Understanding Django View Functions and Error Handling

This article explains how Django view functions work, how they process requests and return responses, how to handle errors using HttpResponse subclasses and Http404, how to customize error pages, and how to write asynchronous views for modern ASGI-based applications.

Django viewsHttpResponseHttp404

~4 min read • Updated Mar 14, 2026

Introduction

A view in Django is a Python function that receives a request and returns a response. This response can be an HTML page, a redirect, an image, an XML document, or any other type of content. Django does not impose restrictions on where view code must live; the only requirement is that it must be importable through the Python path. By convention, views are placed inside a file named views.py within an application directory.


A Simple View

The following example demonstrates a basic view that returns the current date and time as an HTML response:


from django.http import HttpResponse
import datetime

def current_datetime(request):
    now = datetime.datetime.now()
    html = '<html lang="en"><body>It is now %s.</body></html>' % now
    return HttpResponse(html)

How This View Works

  • The HttpResponse class is imported from django.http, along with Python’s datetime module.
  • A function named current_datetime is defined. The name is arbitrary; Django does not require specific naming.
  • Every view receives an HttpRequest object as its first argument.
  • The function returns an HttpResponse containing HTML.

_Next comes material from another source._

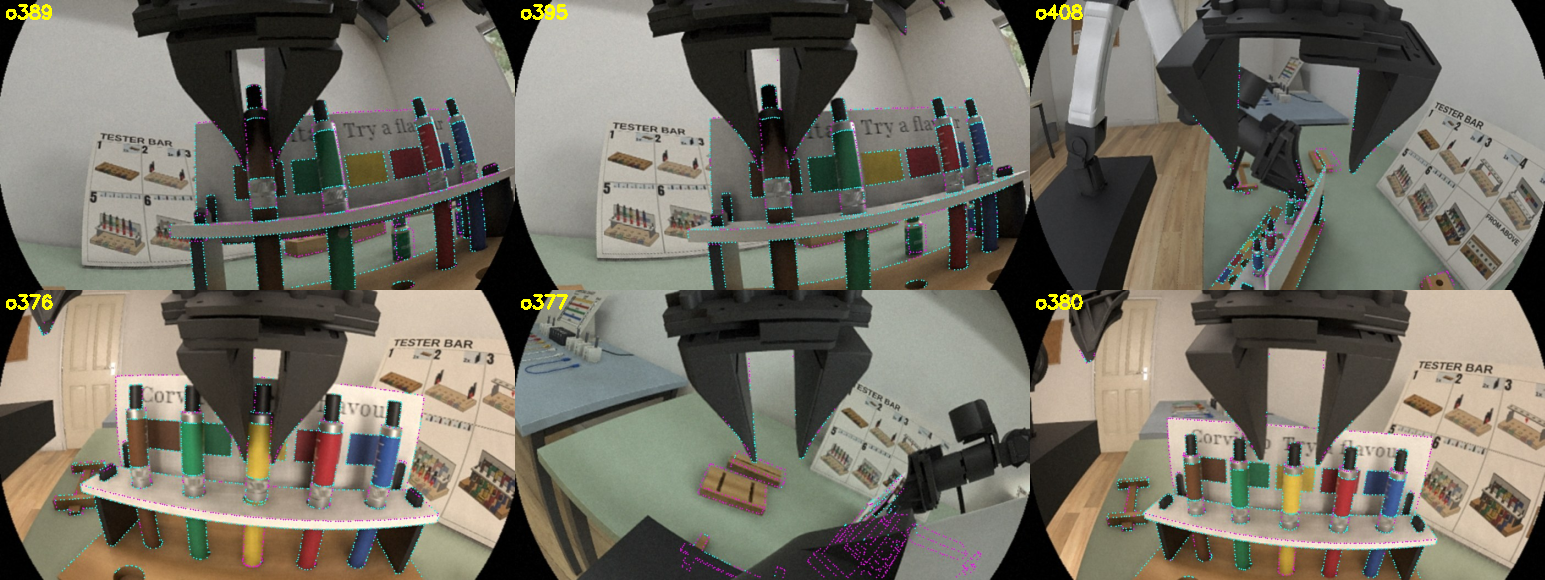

Django uses the TIME_ZONE setting to determine the default timezone. You may adjust this value in your project’s settings file.


Mapping URLs to Views

To display a view at a specific URL, you must define a URLconf. This configuration maps URL patterns to view functions. Django processes incoming requests by matching the requested path against these patterns.


Returning Errors

Django provides subclasses of HttpResponse for common HTTP error codes. For example, HttpResponseNotFound represents a 404 response:


from django.http import HttpResponse, HttpResponseNotFound

def my_view(request):
    if foo:
        return HttpResponseNotFound("<h1>Page not found</h1>")
    else:
        return HttpResponse("<h1>Page was found</h1>")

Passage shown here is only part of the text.